Большинство из них вели себя с нами холодно, и только, когда они оставались в кругу тех, с кем прошли первые тяжёлые месяцы гражданской войны, они позволяли себе быть обычными парнями.

Наша наивность, порой переходившая в легкомысленность, только раздражала их.

– Парни, идите к «Уралам» – обед привезли,– сказал мне Младший.

Проходя мимо них, я услышал, как Старший сетовал своему брату:

– Я в ополчение вступал не для того чтобы на блокпосту лицом торговать…

Придя к «Уралам», мы обнаружили, что все матрацы, разложенные в палисаднике, уже заняты, на них лежали бойцы либо сложенные вещи.

– Шершень, если что, ложись ко мне – в тесноте да не в обиде, – увидав моё озабоченное лицо, сказал Сосна.

– Спасибо, если что, буду иметь в виду.

Походная спальня находилась в узкой посадке лиственных деревьев, за которой снова начиналось пшеничное поле, тянувшееся до самого посёлка.
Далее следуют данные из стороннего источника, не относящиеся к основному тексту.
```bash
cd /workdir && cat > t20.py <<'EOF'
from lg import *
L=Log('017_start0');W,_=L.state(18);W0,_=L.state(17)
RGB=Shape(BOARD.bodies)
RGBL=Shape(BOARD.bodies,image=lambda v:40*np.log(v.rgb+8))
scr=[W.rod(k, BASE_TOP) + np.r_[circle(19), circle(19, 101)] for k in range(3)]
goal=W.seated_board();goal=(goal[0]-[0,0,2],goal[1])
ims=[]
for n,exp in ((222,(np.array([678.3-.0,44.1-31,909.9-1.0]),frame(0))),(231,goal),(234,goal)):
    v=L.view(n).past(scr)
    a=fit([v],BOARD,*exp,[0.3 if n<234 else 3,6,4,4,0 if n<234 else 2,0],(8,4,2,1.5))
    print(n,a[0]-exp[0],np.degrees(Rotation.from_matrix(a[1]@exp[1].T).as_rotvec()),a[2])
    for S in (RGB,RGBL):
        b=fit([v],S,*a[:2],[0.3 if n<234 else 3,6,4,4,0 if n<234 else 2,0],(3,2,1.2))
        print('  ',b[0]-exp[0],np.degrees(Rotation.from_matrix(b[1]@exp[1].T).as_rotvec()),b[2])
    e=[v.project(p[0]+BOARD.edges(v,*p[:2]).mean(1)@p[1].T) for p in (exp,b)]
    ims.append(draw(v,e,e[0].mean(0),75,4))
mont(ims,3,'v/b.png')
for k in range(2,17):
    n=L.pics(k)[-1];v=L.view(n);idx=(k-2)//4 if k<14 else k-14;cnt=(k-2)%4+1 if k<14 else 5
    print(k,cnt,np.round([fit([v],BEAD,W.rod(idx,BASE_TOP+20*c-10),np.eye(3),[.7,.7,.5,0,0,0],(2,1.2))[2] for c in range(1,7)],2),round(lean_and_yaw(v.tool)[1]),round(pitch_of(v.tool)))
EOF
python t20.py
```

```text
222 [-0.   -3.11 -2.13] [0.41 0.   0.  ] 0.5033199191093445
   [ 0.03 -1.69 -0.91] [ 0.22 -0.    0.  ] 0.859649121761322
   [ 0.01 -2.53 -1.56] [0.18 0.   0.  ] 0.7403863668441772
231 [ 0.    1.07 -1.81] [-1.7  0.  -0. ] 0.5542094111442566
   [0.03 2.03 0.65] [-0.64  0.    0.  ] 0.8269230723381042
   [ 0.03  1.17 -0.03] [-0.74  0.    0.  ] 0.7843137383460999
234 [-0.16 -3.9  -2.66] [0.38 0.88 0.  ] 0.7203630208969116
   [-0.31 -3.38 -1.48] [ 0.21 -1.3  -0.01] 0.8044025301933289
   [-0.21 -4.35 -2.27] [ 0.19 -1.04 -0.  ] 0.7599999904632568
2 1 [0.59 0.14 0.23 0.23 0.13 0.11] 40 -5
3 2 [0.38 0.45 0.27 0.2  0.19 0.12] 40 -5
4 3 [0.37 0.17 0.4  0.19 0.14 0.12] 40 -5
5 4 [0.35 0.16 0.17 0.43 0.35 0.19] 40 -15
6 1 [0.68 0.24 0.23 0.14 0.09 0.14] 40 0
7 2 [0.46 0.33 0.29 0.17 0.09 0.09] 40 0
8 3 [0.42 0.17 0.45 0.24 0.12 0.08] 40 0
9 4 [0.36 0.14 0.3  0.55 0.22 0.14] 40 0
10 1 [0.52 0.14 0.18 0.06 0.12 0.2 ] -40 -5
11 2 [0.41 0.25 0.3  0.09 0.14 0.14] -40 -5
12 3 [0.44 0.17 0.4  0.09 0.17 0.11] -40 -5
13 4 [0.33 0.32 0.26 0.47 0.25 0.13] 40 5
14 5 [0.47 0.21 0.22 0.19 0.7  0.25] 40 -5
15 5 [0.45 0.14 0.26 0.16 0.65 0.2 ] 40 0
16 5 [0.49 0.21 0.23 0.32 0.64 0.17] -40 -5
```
Сразу перед полем, на грунтовой дороге, экскаватором была выкопана траншея, которая прикрывала подход к спальне, хозяйственным постройкам и к сгоревшему кафе. Несмотря на то что траншея была без опалубки, в середине находился сложенный из бетонных плит «ДОТ». Вход и выход траншеи были обложены мешками с песком, представлявшими собой огневые точки.

В одном из строений за время нашего отсутствия уже оборудовали склад, в котором хранились консервы, крупы, несколько свёртков обмундирования и прочих нужных в быту вещей.

Должность кладовщика исполнял сорокалетний Грузин – это уже был второй ополченец на моей памяти, позывной которого определял его национальность.

Грузин, со свойственным ему кавказским гонором, критиковал руководство ДНР, а также, поражался разгильдяйству, которое царило в ополчении.

Выдавая шевроны, он рассказывал нам, что в молодости застал Афганистан, и при каждом удобном случае проводил сравнение с тем, что как бы ни ругали «совок», но такое безалаберное отношение к ведению боевых действий он увидел только здесь.

Возле склада росли четыре дерева, с прибитыми металлическими листами вместо стен, крышей для такой комнаты служила натянутая брезентовая ткань. Здесь находилась наша столовая. Посередине комнаты стоял стол и несколько стульев, возле одной из стен стоял старый советский сервант, в котором лежала посуда. Перед входом, синей краской из баллончика, на стене была надпись: «ДЛЯ ДНР».

К вечеру приехал Сосед с двумя бойцами в кузове, которые выгрузили сорокалитровую алюминиевую флягу с рыжеватыми подтёками возле крышки.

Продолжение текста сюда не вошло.